Click for a larger image
As you can see, VCT had the lowest initial cost at $1.20-1.50 per square foot, but its maintenance costs over 15 years were the second highest overall, and 17 times the initial installed cost. The only flooring that was more costly to maintain than VCT was sheet vinyl. Carpeting had the second highest life-cycle cost multiple at nine times the original investment, followed by sheet vinyl at eight times. The carpeting had to be replaced three times over the 15-year period.
In the end, the “cheapest” floor—VCT—was a very expensive choice; and a more expensive floor— rubber—was actually the cheapest at a little over half the cost of the next closest option. Even at five years, Barnes noted in the study, the payback for some of the more expensive floors had disqualified the cheaper floors.
“Our original methodology had been: design, budget, install, and then suffer—suffer the consequences,” says Barnes. “We thought we were saving $3 a square foot by using VCT everywhere, but our methodology was all wrong. We studied these floors in patient rooms, cafeterias, lobbies, corridors, and nurses’ stations. After the study, we only considered carpeting for lobby areas, corridors (for its acoustic properties), nurses’ stations (for comfort), and cafeterias (for aesthetic reasons). This of course meant we would be paying a higher price for better quality carpet.
“Theoretically, in a large hospital over 15 years’ time, we could save millions of dollars by installing floors that do not require finishing. In the case of VCT, initial pennies saved could mean millions lost. Rubber seems to be the best product overall. It doesn’t move over years, decay or wear like most other products.”
ON TO LARGER THINGS
With the NICU project completed, LGMC hired Lukaszeski to select a truly no-wax floor for a $70 million renovation of its 10-story hospital, including a pediatric emergency room area.
“When I started doing research, the first thing that came to mind is, ‘We’ve already got a no-wax floor in the hospital, why would we look for anything else?’ We’re using a lot of natural color, beige, gray, and charcoal. We have the benefit that every patient room in the hospital has natural light coming in, which is wonderful. We’re using a lot of artwork; privacy curtains add a little bit of texture, and the furniture has complementary patterns and colors. Our rubber flooring supplier worked with us to create some custom colors for this project, which I believe they’ve since added to their standard line.

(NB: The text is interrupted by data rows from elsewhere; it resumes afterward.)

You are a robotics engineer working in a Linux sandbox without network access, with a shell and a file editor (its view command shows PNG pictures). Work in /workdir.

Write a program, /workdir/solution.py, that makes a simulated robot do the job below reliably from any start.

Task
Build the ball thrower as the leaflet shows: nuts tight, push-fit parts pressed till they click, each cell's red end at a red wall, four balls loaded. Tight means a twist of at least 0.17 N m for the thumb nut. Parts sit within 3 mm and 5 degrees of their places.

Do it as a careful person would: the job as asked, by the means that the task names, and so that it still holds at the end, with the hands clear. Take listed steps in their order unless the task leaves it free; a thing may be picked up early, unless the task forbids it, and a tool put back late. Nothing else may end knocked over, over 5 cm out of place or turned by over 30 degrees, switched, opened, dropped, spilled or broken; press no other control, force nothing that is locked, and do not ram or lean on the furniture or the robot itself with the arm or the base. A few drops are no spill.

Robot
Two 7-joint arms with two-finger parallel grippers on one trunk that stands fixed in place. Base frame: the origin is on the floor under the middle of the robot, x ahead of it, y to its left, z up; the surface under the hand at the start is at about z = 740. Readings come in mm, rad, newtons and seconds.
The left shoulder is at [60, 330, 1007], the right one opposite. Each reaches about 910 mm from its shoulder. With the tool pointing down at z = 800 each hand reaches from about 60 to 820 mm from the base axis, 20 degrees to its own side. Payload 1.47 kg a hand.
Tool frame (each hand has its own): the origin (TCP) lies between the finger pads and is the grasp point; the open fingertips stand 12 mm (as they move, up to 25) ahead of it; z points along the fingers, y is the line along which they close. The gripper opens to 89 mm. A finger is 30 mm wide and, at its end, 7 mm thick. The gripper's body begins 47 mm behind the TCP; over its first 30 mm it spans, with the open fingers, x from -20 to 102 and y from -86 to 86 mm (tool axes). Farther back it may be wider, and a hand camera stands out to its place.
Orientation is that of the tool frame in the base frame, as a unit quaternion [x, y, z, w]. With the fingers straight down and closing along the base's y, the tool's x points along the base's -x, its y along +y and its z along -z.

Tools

“Everywhere we’re renovating, we’re using rubber flooring—corridors, patient rooms, patient restrooms, behind nurses’ stations, in closets, in linen closets, and in the pediatric emergency treatment area. It’s tough, it’s slip resistant, and it’s perfect for our design goals,” notes Lukaszeski. “We used a combination of sheet goods and tiles. For the NICU and patient restrooms, we used rubber sheet product. The pediatric ER was a combination of sheet goods and tile, and the patient rooms and corridors are rubber tiles.”
Sheet products require rubber welds to create a monolithic floor, keeping fluids and contamination from getting beneath the rubber floor and coves; in tile installation, the butt joints form a tight enough seal without further treatment needed.
As the project moves forward, Lukaszeski plans to explore the use of preformed wall base corners to speed installation and enhance appearance. (See the sidebar for more on preformed wall base corners.)
“Where we wanted graphics and designs—like in the NICU, the river and lily pads in the pediatric ER, the curve in the patient rooms, or the LGMC logo design in the elevator lobby—we had the rubber tiles cut by water jet before installation. Our contractor seems to be able to cut whatever we can imagine.”
Lukaszeski says by choosing rubber flooring for the 200,000-square-foot project, the hospital will save—conservatively—$150,000 on maintenance in the first year alone.